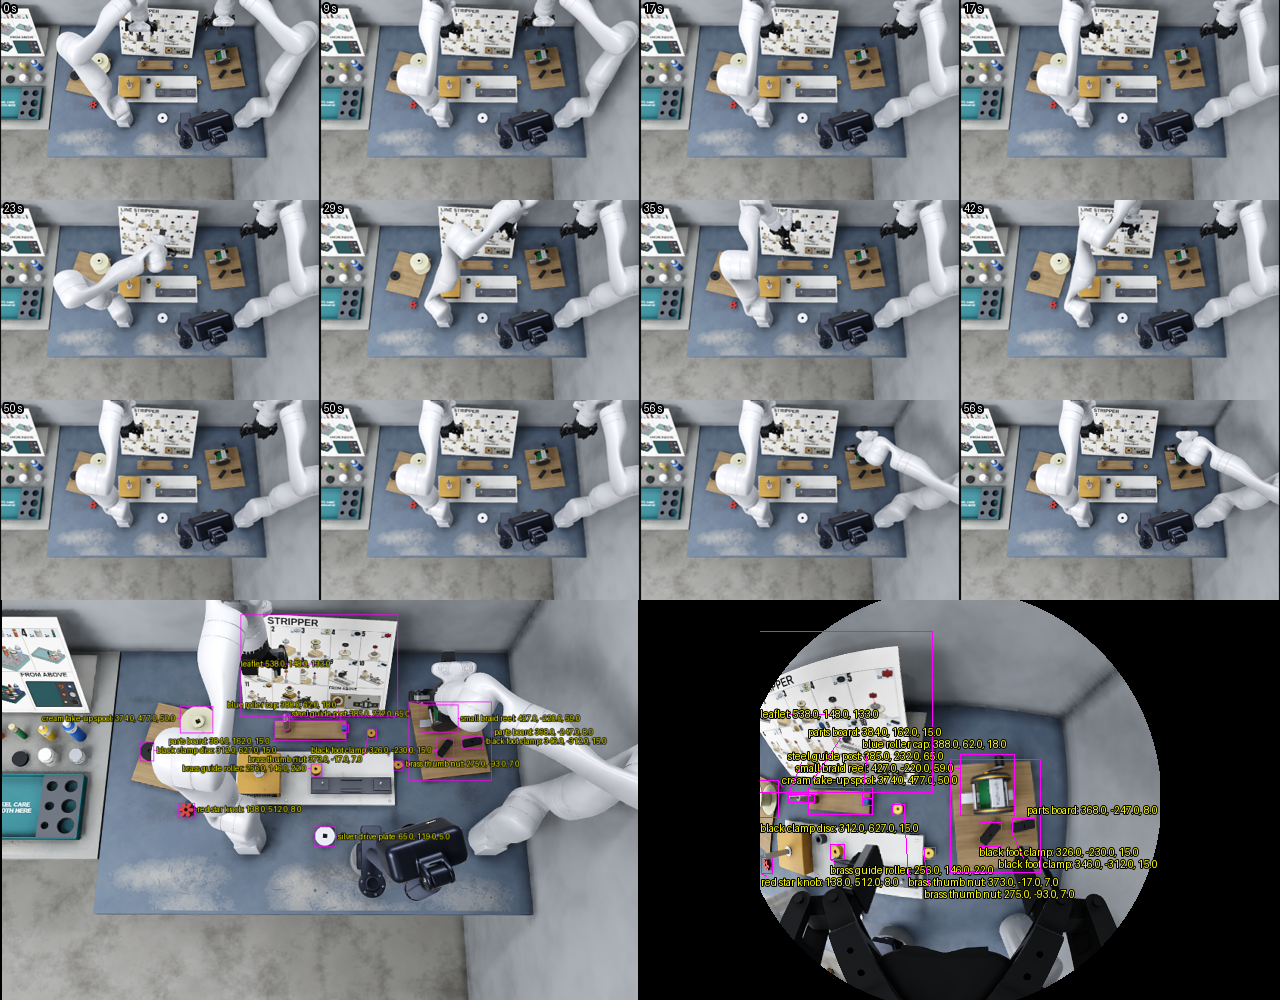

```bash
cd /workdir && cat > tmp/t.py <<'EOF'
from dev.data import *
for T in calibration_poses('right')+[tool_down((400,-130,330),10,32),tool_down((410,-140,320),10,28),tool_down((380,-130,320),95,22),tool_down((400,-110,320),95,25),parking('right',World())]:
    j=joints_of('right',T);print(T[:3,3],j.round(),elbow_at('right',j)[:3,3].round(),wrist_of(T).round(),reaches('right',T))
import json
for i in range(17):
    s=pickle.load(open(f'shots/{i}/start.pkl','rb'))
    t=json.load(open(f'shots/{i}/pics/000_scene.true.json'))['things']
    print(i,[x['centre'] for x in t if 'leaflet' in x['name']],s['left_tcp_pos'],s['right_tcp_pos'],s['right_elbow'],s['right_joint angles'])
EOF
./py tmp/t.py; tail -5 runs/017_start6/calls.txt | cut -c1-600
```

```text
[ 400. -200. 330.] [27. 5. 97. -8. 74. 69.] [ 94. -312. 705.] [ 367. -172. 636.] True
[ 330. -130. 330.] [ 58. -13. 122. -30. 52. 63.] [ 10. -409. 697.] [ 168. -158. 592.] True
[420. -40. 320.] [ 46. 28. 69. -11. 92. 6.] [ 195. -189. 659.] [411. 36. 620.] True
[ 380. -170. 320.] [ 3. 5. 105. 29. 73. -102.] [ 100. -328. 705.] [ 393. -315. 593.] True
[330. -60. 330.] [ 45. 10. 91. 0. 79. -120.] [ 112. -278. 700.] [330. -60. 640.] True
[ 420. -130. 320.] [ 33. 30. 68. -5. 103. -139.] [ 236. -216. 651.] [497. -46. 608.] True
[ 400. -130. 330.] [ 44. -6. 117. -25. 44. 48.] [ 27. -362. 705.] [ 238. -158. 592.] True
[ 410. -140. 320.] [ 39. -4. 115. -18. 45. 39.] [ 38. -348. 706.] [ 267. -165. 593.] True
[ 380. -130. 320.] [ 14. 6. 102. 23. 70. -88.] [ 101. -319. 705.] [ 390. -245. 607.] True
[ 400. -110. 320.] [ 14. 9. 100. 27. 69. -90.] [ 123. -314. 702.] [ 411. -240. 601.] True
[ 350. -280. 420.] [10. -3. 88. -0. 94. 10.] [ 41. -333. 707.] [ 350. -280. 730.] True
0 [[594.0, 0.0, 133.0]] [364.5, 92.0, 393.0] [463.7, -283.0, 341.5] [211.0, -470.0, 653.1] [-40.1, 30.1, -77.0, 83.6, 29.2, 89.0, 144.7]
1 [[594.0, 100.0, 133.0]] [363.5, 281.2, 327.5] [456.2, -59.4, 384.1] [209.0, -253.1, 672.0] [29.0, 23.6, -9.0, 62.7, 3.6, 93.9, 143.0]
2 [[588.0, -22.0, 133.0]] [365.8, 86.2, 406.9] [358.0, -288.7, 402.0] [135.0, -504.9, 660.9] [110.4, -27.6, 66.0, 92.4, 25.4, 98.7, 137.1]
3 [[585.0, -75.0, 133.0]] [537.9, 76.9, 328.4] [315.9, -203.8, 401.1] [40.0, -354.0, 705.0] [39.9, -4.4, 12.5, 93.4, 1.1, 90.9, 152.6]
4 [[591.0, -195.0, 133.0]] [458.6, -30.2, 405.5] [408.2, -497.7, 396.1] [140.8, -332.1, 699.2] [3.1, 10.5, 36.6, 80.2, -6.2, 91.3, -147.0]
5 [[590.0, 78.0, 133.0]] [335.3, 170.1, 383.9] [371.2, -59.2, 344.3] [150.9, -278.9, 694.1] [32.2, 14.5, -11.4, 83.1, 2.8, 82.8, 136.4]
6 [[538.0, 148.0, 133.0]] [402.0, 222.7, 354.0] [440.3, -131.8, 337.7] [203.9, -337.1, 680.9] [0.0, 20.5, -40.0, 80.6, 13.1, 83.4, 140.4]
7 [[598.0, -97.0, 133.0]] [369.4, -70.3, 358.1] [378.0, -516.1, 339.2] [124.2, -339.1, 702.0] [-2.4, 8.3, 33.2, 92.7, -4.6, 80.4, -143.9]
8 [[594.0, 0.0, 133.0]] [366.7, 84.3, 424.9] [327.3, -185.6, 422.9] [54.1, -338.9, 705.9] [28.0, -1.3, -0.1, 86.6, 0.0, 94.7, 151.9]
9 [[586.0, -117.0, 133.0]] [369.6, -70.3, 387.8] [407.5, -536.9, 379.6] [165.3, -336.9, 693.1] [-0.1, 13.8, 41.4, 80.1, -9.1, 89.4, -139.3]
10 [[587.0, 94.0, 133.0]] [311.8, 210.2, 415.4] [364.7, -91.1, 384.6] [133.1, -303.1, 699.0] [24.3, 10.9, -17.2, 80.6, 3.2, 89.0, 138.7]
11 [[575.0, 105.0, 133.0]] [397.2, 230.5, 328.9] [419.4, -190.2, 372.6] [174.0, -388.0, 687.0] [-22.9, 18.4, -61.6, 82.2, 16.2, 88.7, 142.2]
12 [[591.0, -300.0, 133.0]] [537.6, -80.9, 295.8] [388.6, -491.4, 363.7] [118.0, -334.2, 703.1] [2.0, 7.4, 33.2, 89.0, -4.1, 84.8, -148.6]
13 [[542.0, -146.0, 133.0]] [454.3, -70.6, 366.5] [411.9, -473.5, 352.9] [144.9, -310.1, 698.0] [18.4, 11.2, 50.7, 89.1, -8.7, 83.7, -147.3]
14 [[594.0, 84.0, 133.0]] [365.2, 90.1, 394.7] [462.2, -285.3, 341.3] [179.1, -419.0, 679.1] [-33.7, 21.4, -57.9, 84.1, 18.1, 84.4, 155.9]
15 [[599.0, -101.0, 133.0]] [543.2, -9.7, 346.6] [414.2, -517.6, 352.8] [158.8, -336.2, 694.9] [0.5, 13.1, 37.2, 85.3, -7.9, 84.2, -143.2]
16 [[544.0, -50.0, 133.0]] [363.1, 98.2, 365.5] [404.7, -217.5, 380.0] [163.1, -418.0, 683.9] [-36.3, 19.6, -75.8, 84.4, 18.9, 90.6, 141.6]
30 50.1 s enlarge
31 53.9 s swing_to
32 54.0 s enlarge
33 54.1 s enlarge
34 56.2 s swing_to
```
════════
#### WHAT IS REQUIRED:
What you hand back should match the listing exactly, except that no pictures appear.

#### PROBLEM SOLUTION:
```bash
cd /workdir && cat > tmp/t.py <<'EOF'
from dev.data import *
for T in calibration_poses('right')+[tool_down((400,-130,330),10,32),tool_down((410,-140,320),10,28),tool_down((380,-130,320),95,22),tool_down((400,-110,320),95,25),parking('right',World())]:
    j=joints_of('right',T);print(T[:3,3],j.round(),elbow_at('right',j)[:3,3].round(),wrist_of(T).round(),reaches('right',T))
import json
for i in range(17):
    s=pickle.load(open(f'shots/{i}/start.pkl','rb'))
    t=json.load(open(f'shots/{i}/pics/000_scene.true.json'))['things']
    print(i,[x['centre'] for x in t if 'leaflet' in x['name']],s['left_tcp_pos'],s['right_tcp_pos'],s['right_elbow'],s['right_joint angles'])
EOF
./py tmp/t.py; tail -5 runs/017_start6/calls.txt | cut -c1-600
```

```text
[ 400. -200. 330.] [27. 5. 97. -8. 74. 69.] [ 94. -312. 705.] [ 367. -172. 636.] True
[ 330. -130. 330.] [ 58. -13. 122. -30. 52. 63.] [ 10. -409. 697.] [ 168. -158. 592.] True
[420. -40. 320.] [ 46. 28. 69. -11. 92. 6.] [ 195. -189. 659.] [411. 36. 620.] True
[ 380. -170. 320.] [ 3. 5. 105. 29. 73. -102.] [ 100. -328. 705.] [ 393. -315. 593.] True
[330. -60. 330.] [ 45. 10. 91. 0. 79. -120.] [ 112. -278. 700.] [330. -60. 640.] True
[ 420. -130. 320.] [ 33. 30. 68. -5. 103. -139.] [ 236. -216. 651.] [497. -46. 608.] True
[ 400. -130. 330.] [ 44. -6. 117. -25. 44. 48.] [ 27. -362. 705.] [ 238. -158. 592.] True
[ 410. -140. 320.] [ 39. -4. 115. -18. 45. 39.] [ 38. -348. 706.] [ 267. -165. 593.] True
[ 380. -130. 320.] [ 14. 6. 102. 23. 70. -88.] [ 101. -319. 705.] [ 390. -245. 607.] True
[ 400. -110. 320.] [ 14. 9. 100. 27. 69. -90.] [ 123. -314. 702.] [ 411. -240. 601.] True
[ 350. -280. 420.] [10. -3. 88. -0. 94. 10.] [ 41. -333. 707.] [ 350. -280. 730.] True
0 [[594.0, 0.0, 133.0]] [364.5, 92.0, 393.0] [463.7, -283.0, 341.5] [211.0, -470.0, 653.1] [-40.1, 30.1, -77.0, 83.6, 29.2, 89.0, 144.7]
1 [[594.0, 100.0, 133.0]] [363.5, 281.2, 327.5] [456.2, -59.4, 384.1] [209.0, -253.1, 672.0] [29.0, 23.6, -9.0, 62.7, 3.6, 93.9, 143.0]
2 [[588.0, -22.0, 133.0]] [365.8, 86.2, 406.9] [358.0, -288.7, 402.0] [135.0, -504.9, 660.9] [110.4, -27.6, 66.0, 92.4, 25.4, 98.7, 137.1]
3 [[585.0, -75.0, 133.0]] [537.9, 76.9, 328.4] [315.9, -203.8, 401.1] [40.0, -354.0, 705.0] [39.9, -4.4, 12.5, 93.4, 1.1, 90.9, 152.6]
4 [[591.0, -195.0, 133.0]] [458.6, -30.2, 405.5] [408.2, -497.7, 396.1] [140.8, -332.1, 699.2] [3.1, 10.5, 36.6, 80.2, -6.2, 91.3, -147.0]
5 [[590.0, 78.0, 133.0]] [335.3, 170.1, 383.9] [371.2, -59.2, 344.3] [150.9, -278.9, 694.1] [32.2, 14.5, -11.4, 83.1, 2.8, 82.8, 136.4]
6 [[538.0, 148.0, 133.0]] [402.0, 222.7, 354.0] [440.3, -131.8, 337.7] [203.9, -337.1, 680.9] [0.0, 20.5, -40.0, 80.6, 13.1, 83.4, 140.4]
7 [[598.0, -97.0, 133.0]] [369.4, -70.3, 358.1] [378.0, -516.1, 339.2] [124.2, -339.1, 702.0] [-2.4, 8.3, 33.2, 92.7, -4.6, 80.4, -143.9]
8 [[594.0, 0.0, 133.0]] [366.7, 84.3, 424.9] [327.3, -185.6, 422.9] [54.1, -338.9, 705.9] [28.0, -1.3, -0.1, 86.6, 0.0, 94.7, 151.9]
9 [[586.0, -117.0, 133.0]] [369.6, -70.3, 387.8] [407.5, -536.9, 379.6] [165.3, -336.9, 693.1] [-0.1, 13.8, 41.4, 80.1, -9.1, 89.4, -139.3]
10 [[587.0, 94.0, 133.0]] [311.8, 210.2, 415.4] [364.7, -91.1, 384.6] [133.1, -303.1, 699.0] [24.3, 10.9, -17.2, 80.6, 3.2, 89.0, 138.7]
11 [[575.0, 105.0, 133.0]] [397.2, 230.5, 328.9] [419.4, -190.2, 372.6] [174.0, -388.0, 687.0] [-22.9, 18.4, -61.6, 82.2, 16.2, 88.7, 142.2]
12 [[591.0, -300.0, 133.0]] [537.6, -80.9, 295.8] [388.6, -491.4, 363.7] [118.0, -334.2, 703.1] [2.0, 7.4, 33.2, 89.0, -4.1, 84.8, -148.6]
13 [[542.0, -146.0, 133.0]] [454.3, -70.6, 366.5] [411.9, -473.5, 352.9] [144.9, -310.1, 698.0] [18.4, 11.2, 50.7, 89.1, -8.7, 83.7, -147.3]
14 [[594.0, 84.0, 133.0]] [365.2, 90.1, 394.7] [462.2, -285.3, 341.3] [179.1, -419.0, 679.1] [-33.7, 21.4, -57.9, 84.1, 18.1, 84.4, 155.9]
15 [[599.0, -101.0, 133.0]] [543.2, -9.7, 346.6] [414.2, -517.6, 352.8] [158.8, -336.2, 694.9] [0.5, 13.1, 37.2, 85.3, -7.9, 84.2, -143.2]
16 [[544.0, -50.0, 133.0]] [363.1, 98.2, 365.5] [404.7, -217.5, 380.0] [163.1, -418.0, 683.9] [-36.3, 19.6, -75.8, 84.4, 18.9, 90.6, 141.6]
30 50.1 s enlarge
31 53.9 s swing_to
32 54.0 s enlarge
33 54.1 s enlarge
34 56.2 s swing_to
```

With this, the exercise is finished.